こうした変化に対処するため、産業界と教育機関が一体となって、今後必要とされる能力等を備えた人材を育成することが求められています。
雇用・人材育成システムの聖域なき見直しが求められる
日本企業の従業員エンゲージメント※は世界全体で見て最低水準にあるとの民間調査があります。別の調査によると、「現在の勤務先で働き続けたい」と考える人は少ない一方で、「転職や起業」の意向を持つ人も多くありません。4割以上の企業は、「技術革新により必要となるスキル」と「現在の従業員のスキル」との間のギャップを認識していますが、人に投資している企業は少なく、個人も社外学習や自己啓発を行っていません。
多様性がイノベーション創出に不可欠と言われる中、役員・管理職に占める女性比率も未だ低いままです。世界的に見て、日本の人材の競争力は下がり、国際競争力はこの30年で1位から31位に落ちています。
このような中、雇用・人材育成システムの聖域なき見直しが求められています。人材戦略を経営戦略に結びつけ、人的資本経営を行うことが重要です。キャリアや人生設計の複線化が当たり前で、多様な人材が活躍できる社会に転換していく必要があります。
※「エンゲージメント」は、人事領域においては、「個人と組織の成長の方向性が連動していて、互いに貢献し合える関係」といった意味で用いられる。

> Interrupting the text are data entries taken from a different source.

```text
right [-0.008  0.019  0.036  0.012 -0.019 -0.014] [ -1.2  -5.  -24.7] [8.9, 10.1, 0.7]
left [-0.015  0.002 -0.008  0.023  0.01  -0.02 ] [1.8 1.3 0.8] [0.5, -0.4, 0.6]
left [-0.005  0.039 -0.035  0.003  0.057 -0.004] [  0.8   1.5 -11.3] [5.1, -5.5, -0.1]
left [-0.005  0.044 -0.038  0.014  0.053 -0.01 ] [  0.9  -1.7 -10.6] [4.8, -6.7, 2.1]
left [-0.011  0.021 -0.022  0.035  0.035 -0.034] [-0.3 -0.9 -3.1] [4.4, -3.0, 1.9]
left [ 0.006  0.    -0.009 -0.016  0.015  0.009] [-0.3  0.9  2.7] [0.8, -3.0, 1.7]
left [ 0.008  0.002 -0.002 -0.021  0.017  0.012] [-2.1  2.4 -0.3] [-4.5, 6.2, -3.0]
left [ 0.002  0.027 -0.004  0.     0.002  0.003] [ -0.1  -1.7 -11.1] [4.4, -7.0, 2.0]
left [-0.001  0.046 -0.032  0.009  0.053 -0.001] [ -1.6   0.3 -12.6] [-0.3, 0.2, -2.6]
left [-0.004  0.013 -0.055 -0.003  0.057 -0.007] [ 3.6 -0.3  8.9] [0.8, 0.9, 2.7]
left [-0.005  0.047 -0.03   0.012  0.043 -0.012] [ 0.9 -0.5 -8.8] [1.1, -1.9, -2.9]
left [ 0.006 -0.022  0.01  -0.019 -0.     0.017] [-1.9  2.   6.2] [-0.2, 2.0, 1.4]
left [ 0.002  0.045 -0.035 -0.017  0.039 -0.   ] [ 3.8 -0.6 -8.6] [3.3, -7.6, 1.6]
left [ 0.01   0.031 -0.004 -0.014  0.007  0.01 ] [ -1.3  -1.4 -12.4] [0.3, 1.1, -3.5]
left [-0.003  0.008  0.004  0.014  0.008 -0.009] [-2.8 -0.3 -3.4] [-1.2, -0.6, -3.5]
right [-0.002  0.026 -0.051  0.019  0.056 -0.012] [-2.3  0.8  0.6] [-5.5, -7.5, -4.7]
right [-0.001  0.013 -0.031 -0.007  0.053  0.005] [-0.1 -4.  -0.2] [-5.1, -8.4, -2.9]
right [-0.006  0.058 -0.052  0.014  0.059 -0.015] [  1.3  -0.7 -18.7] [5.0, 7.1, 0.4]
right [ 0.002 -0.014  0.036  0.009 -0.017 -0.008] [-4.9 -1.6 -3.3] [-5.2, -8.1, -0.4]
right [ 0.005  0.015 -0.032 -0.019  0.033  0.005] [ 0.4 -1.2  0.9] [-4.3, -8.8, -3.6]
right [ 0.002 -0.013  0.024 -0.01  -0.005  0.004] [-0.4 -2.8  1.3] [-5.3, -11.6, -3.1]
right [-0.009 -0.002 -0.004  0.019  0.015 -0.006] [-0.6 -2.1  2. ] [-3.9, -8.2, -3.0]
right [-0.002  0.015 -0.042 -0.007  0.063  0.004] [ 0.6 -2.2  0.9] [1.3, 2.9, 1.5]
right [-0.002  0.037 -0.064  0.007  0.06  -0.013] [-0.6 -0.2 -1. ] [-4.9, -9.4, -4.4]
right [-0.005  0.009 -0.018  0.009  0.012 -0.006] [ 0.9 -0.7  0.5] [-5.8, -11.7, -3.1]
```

産業界と教育機関が二人三脚で、未来を牽引する人材を育成する
日本の 15 歳の数学的・科学的リテラシーは世界でもトップレベルです。しかし、「数学や理科を使う職業につきたい」と思う子どもの割合は国際平均よりも低い、「社会への当事者意識」も低い、といった課題があります。新たな未来を牽引する人材を育成するため、場所、時間、年齢を問わず、誰であっても世界に広がる「本物」の社会課題に向き合い、探究学習を始められる環境が必要です。
学校だけに多くの役割を求めるのは現実的ではありません。学校の外で多様な才能を開花させる「サードプレイス」を広げること、企業が教育に主体的に参画し、現場と二人三脚で「あるべき姿」へと変革していくことが求められています。
向かうべき2つの方向性
これらを踏まえ、未来人材ビジョンはこれから向かうべき2つの方向性を示しました。
1つは「旧来の日本型雇用システムからの転換」です。人的資本経営に取り組む企業が集まる「場」の創設や、学生の就業観を養うインターンシップを皮切りに、新卒一括採用だけではない多様なルートで社会に出られるようにすることを検討していく必要があります。
もう1つは「好きなことに夢中になれる教育への転換」です。子供たちがそれぞれの好奇心に基づいて学び、挑戦したくなるように、カリキュラムや現場を支える人材など、より一層柔軟化された仕組みにすることや、大学・高専等における企業による共同講座の設置等を通じ、産業界の求める人材を育成していく等の取組を進めていくことが重要です。
今回の未来人材ビジョンは、あくまでも変革の出発点に過ぎないものであり、今後関係省庁とも連携しつつ検討を深め、具体的な変革に繋げていきます。